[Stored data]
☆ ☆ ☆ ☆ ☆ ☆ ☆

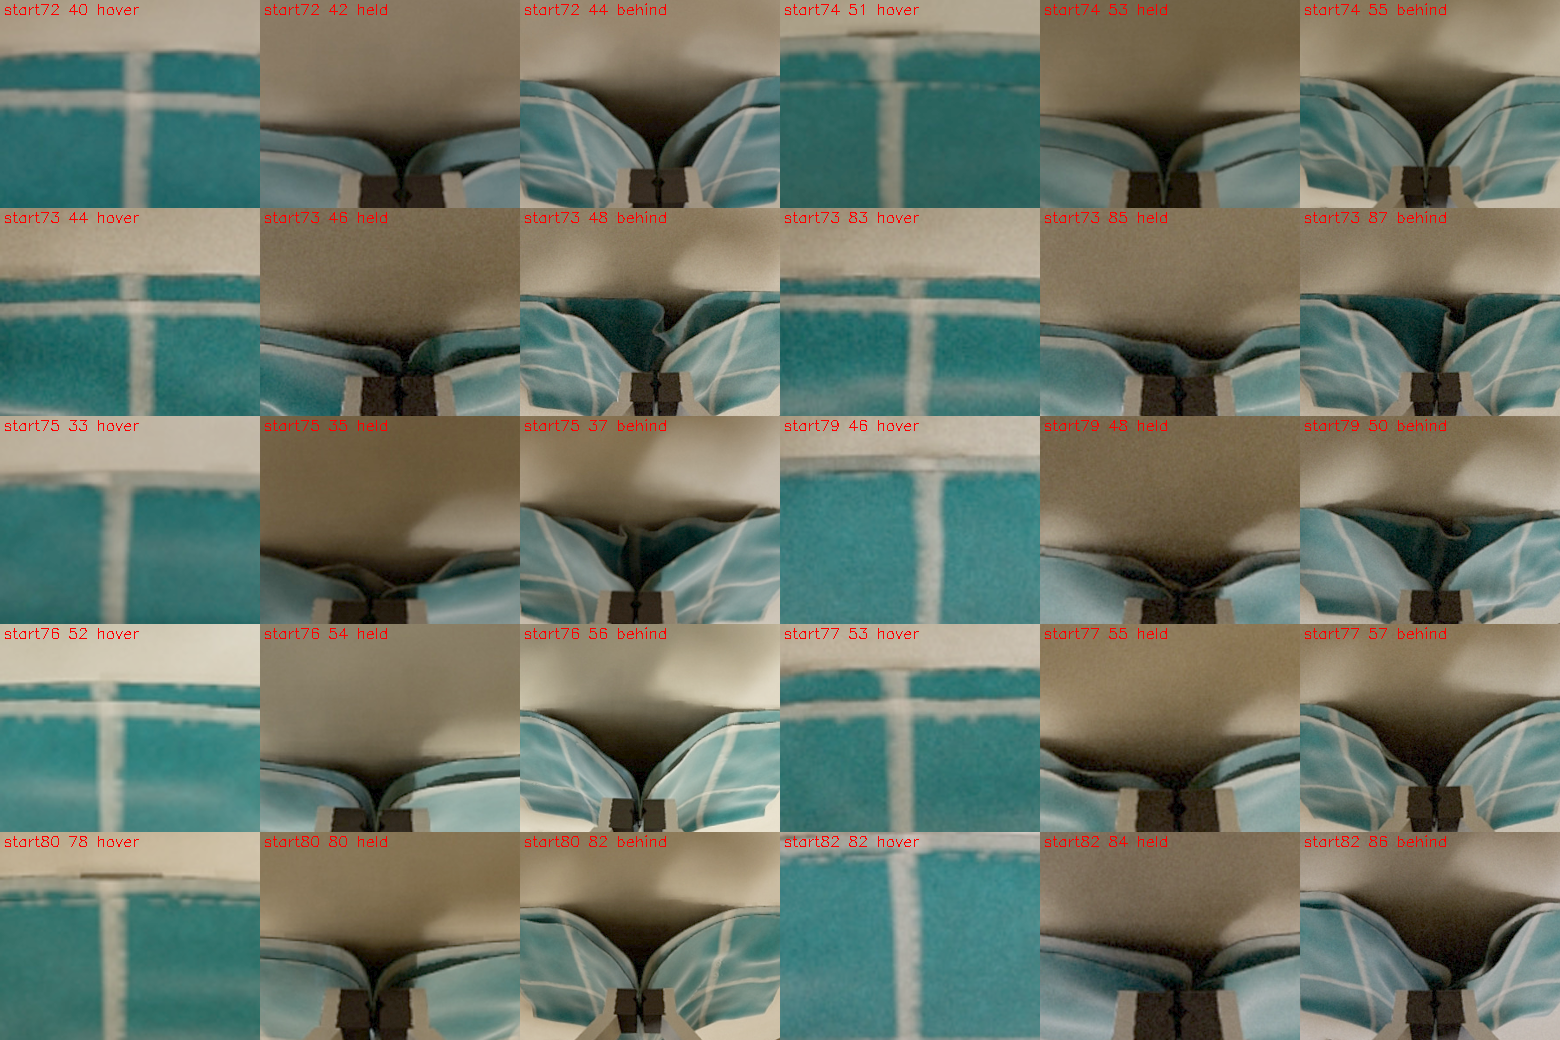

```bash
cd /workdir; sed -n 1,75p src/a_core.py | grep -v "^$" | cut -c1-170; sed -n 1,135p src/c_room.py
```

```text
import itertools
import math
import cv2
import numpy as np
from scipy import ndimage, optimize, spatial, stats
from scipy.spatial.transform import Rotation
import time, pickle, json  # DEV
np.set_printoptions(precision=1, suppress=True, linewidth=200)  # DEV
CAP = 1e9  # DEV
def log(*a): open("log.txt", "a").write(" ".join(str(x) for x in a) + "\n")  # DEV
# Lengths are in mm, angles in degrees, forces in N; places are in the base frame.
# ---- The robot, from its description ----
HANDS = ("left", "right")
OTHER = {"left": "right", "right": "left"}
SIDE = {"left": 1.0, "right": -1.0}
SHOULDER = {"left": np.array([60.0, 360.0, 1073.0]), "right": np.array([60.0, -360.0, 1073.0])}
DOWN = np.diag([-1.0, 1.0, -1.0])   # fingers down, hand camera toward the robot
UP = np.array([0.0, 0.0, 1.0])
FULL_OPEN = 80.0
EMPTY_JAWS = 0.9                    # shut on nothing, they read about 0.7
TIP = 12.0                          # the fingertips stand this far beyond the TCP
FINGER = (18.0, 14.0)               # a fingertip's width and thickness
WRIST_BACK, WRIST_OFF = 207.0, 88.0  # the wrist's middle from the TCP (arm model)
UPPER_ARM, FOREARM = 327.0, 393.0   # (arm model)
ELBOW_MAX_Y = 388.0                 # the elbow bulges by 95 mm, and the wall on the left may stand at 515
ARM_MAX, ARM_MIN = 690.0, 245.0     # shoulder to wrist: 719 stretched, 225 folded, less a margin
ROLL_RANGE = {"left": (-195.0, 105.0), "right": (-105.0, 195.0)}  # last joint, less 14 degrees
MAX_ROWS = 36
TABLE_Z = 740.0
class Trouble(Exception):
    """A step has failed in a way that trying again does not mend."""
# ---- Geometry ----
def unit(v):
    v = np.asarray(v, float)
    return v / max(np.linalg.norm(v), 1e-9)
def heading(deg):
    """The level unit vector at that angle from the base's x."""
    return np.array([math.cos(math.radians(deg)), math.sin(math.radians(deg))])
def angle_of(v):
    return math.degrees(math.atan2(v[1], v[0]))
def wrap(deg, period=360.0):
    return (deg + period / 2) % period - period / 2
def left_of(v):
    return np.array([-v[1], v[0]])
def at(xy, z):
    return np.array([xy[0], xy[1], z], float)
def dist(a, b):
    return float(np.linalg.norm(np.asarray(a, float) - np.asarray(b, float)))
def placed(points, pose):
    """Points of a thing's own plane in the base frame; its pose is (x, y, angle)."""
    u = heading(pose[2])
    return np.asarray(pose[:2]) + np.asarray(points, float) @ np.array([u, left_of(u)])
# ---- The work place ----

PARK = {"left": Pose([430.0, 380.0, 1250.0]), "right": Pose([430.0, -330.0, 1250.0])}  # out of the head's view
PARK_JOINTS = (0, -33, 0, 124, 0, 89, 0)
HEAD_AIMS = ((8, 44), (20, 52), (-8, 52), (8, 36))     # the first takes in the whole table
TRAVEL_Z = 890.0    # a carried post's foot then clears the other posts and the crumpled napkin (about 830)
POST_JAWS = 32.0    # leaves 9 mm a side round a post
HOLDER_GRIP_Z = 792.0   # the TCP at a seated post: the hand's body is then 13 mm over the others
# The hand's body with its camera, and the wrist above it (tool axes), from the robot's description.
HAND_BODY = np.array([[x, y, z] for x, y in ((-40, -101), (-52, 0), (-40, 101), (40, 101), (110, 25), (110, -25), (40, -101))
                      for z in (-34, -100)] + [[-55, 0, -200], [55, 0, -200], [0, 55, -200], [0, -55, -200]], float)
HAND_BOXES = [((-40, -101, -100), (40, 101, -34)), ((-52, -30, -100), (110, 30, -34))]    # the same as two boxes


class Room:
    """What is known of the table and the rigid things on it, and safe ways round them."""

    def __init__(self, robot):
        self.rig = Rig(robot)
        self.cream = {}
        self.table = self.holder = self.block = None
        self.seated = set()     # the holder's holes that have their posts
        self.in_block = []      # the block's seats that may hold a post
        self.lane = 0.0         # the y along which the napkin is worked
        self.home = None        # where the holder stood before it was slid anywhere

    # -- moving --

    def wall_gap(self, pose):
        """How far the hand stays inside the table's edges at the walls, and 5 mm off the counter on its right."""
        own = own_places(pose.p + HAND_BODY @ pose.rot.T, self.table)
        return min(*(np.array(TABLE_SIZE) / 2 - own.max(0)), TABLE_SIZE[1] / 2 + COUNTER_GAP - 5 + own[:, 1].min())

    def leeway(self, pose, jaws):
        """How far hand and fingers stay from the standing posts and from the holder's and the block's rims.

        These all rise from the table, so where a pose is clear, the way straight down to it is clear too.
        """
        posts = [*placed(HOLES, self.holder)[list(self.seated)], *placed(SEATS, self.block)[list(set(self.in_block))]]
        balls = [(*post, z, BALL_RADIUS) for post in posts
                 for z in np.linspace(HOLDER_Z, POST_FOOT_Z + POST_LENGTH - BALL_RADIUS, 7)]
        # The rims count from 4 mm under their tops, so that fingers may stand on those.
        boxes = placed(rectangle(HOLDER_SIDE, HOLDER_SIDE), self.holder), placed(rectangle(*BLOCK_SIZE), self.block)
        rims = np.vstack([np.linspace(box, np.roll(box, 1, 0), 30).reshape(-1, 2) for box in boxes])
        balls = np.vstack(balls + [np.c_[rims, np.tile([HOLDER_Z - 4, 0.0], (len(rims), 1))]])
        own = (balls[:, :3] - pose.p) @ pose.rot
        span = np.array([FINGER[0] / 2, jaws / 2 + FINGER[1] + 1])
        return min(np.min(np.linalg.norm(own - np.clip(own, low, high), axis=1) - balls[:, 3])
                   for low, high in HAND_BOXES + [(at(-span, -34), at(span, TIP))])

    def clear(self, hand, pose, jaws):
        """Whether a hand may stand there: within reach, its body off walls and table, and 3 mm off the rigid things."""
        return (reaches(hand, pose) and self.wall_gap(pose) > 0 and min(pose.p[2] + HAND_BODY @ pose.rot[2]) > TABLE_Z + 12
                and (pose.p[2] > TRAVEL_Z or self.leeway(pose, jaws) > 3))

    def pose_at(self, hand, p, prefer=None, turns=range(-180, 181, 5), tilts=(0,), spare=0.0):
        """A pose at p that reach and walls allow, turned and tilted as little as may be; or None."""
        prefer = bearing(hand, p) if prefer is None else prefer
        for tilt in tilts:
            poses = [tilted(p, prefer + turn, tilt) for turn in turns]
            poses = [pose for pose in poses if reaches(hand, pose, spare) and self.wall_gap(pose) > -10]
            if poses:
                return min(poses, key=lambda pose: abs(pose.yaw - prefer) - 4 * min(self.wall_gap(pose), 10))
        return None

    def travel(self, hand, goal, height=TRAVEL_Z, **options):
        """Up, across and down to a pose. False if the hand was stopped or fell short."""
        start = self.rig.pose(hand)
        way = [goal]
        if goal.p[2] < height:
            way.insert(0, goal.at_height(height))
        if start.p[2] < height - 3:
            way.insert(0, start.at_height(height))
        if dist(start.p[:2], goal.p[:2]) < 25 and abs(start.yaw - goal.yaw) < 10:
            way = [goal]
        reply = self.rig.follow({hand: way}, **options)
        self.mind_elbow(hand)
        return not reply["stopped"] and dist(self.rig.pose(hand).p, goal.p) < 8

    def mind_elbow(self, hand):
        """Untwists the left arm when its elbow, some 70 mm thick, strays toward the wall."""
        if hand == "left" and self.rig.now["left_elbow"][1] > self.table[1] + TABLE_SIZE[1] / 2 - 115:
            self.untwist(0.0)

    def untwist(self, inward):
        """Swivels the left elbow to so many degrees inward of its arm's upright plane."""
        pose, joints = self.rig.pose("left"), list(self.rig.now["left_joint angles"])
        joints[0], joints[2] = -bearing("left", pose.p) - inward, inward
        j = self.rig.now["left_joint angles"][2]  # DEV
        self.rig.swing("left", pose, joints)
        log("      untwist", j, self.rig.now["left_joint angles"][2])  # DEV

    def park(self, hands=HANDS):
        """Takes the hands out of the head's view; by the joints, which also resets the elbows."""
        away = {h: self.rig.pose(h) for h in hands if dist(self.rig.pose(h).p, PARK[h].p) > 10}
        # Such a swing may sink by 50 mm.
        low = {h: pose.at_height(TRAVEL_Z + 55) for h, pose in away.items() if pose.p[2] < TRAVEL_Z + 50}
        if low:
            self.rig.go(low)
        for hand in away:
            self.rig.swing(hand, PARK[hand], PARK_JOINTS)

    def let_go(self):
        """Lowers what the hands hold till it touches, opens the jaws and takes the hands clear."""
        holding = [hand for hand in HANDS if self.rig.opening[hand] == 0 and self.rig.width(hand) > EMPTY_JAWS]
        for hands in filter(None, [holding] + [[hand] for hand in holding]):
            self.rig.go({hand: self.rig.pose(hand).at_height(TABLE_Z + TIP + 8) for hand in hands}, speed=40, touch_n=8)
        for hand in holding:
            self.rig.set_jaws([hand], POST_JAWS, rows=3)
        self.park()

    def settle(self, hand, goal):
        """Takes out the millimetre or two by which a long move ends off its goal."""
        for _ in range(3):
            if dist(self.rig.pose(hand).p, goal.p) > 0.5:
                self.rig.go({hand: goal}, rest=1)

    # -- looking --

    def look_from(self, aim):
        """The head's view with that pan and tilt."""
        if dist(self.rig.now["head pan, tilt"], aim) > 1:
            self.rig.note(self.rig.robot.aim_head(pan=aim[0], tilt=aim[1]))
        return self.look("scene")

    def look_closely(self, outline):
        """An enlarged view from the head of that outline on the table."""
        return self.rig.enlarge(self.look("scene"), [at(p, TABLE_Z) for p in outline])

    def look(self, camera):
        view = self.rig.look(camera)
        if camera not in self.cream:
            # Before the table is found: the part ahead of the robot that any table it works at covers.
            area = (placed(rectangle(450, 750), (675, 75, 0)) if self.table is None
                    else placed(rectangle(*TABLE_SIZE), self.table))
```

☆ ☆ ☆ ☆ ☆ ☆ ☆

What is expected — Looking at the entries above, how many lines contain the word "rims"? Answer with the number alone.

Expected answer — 4